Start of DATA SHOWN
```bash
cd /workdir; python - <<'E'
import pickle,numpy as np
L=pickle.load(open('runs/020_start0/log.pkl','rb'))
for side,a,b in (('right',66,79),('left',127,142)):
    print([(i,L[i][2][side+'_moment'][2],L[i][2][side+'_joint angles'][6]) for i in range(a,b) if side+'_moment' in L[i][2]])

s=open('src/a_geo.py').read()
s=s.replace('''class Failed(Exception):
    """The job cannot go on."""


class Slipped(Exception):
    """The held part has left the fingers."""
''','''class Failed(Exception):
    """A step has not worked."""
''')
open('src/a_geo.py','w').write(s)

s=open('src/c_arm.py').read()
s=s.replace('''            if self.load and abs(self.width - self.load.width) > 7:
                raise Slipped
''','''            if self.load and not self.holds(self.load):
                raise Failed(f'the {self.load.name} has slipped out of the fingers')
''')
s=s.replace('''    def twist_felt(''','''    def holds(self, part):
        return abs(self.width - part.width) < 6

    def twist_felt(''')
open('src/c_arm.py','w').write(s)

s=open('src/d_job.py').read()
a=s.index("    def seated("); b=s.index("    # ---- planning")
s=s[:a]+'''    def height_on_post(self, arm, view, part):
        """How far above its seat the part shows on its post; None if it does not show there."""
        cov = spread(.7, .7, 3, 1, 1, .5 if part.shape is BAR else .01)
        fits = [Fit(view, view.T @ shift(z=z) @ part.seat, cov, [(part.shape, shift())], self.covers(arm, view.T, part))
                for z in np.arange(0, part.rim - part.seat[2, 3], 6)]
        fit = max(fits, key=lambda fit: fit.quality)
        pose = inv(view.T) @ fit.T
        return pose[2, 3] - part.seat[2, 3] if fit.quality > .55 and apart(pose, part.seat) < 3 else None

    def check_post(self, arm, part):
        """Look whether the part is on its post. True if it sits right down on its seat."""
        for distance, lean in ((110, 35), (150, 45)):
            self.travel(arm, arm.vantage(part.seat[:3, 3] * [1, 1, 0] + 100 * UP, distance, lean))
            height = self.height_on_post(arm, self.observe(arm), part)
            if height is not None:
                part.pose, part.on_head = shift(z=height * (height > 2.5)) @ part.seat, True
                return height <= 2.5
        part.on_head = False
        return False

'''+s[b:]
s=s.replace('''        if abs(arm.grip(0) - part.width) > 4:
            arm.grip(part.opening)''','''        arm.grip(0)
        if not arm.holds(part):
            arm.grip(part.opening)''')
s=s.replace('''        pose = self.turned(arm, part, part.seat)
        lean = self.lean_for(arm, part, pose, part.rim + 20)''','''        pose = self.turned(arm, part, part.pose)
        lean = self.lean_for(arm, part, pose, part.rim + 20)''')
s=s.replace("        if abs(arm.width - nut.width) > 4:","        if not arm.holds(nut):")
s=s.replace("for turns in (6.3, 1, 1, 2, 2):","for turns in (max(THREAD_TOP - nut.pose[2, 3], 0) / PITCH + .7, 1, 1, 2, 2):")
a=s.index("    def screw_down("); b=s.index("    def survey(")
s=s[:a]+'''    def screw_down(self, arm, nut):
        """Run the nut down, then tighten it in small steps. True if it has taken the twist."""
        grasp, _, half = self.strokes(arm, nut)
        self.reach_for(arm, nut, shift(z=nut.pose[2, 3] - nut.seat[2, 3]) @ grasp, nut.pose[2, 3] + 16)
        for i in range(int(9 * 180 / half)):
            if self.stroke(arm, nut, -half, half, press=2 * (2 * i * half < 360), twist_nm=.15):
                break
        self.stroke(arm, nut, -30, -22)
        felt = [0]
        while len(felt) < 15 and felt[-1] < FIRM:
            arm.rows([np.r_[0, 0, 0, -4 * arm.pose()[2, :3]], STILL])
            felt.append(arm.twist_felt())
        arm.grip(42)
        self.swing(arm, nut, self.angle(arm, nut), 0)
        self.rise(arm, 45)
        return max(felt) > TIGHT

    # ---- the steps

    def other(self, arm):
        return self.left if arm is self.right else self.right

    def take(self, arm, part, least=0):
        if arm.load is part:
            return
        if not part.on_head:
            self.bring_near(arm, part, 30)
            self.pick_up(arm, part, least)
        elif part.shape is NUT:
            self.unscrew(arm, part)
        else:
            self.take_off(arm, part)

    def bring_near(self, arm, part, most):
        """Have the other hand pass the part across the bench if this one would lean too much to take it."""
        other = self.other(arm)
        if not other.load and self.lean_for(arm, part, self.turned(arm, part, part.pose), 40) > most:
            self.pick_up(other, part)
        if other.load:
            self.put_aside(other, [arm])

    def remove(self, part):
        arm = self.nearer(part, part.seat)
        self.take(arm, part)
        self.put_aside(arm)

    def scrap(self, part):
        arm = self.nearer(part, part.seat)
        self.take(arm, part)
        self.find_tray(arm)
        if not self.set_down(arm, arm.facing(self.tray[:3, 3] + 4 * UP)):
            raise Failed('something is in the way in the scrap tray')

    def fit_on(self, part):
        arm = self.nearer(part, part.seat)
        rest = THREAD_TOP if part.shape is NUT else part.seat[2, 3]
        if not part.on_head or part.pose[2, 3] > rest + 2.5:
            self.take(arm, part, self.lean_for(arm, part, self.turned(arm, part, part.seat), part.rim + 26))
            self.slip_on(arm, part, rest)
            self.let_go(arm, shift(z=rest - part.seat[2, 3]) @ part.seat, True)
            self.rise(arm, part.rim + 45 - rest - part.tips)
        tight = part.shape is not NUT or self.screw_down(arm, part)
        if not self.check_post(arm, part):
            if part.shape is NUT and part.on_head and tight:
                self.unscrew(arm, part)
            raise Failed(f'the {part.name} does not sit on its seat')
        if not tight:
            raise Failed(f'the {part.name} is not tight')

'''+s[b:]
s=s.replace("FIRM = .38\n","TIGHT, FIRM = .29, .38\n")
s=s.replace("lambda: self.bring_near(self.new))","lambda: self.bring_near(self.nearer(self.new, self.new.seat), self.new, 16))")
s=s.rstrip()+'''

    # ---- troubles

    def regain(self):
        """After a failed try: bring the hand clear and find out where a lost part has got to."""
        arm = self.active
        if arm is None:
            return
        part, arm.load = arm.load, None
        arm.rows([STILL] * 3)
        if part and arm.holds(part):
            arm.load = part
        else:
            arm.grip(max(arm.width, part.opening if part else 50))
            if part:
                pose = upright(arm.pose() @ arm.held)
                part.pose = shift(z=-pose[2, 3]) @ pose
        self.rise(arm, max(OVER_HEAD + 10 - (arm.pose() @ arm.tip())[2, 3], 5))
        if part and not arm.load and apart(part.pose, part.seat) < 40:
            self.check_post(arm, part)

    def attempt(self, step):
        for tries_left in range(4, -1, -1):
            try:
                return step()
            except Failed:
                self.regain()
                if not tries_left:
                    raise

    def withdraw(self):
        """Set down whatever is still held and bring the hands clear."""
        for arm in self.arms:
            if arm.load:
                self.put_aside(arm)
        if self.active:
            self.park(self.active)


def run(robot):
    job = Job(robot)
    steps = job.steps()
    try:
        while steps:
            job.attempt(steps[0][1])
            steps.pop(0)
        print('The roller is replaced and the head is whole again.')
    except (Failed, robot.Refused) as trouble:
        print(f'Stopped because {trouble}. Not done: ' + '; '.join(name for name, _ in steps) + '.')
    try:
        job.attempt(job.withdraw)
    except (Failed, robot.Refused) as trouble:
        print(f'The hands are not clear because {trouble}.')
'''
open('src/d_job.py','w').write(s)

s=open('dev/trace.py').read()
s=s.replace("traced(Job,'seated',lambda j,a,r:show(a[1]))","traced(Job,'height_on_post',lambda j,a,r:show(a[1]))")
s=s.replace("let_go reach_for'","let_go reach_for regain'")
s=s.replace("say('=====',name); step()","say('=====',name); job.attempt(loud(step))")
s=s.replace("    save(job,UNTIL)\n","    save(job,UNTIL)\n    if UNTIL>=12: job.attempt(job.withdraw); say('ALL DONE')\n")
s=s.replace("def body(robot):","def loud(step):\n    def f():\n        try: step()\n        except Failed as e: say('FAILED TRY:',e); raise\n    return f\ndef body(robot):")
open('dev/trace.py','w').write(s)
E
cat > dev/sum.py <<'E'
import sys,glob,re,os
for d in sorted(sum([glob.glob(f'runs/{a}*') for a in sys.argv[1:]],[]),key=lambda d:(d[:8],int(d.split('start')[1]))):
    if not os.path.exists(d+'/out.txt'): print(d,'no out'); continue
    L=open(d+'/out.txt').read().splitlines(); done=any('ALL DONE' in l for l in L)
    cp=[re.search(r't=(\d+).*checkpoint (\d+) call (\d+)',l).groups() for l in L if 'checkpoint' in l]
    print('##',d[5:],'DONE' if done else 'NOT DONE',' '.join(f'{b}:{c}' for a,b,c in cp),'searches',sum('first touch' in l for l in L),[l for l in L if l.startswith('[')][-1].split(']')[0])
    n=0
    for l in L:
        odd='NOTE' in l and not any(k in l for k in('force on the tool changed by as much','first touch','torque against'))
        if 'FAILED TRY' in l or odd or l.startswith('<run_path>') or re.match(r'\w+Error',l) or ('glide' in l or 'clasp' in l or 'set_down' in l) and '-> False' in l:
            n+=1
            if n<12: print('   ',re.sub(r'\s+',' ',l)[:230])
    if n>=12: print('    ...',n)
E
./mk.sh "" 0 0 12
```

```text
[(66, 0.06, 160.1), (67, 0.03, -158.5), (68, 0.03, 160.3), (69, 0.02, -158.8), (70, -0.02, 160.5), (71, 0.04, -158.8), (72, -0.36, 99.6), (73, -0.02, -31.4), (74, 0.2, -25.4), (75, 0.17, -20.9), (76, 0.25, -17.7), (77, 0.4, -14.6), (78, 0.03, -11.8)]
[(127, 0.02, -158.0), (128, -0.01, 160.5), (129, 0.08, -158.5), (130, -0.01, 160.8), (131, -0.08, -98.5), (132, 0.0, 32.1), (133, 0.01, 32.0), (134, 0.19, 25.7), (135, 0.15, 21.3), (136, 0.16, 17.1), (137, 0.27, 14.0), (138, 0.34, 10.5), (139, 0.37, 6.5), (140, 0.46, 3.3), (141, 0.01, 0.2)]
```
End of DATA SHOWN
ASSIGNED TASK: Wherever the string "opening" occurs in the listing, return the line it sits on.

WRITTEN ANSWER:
            arm.grip(part.opening)''','''        arm.grip(0)
            arm.grip(part.opening)''')
            arm.grip(max(arm.width, part.opening if part else 50))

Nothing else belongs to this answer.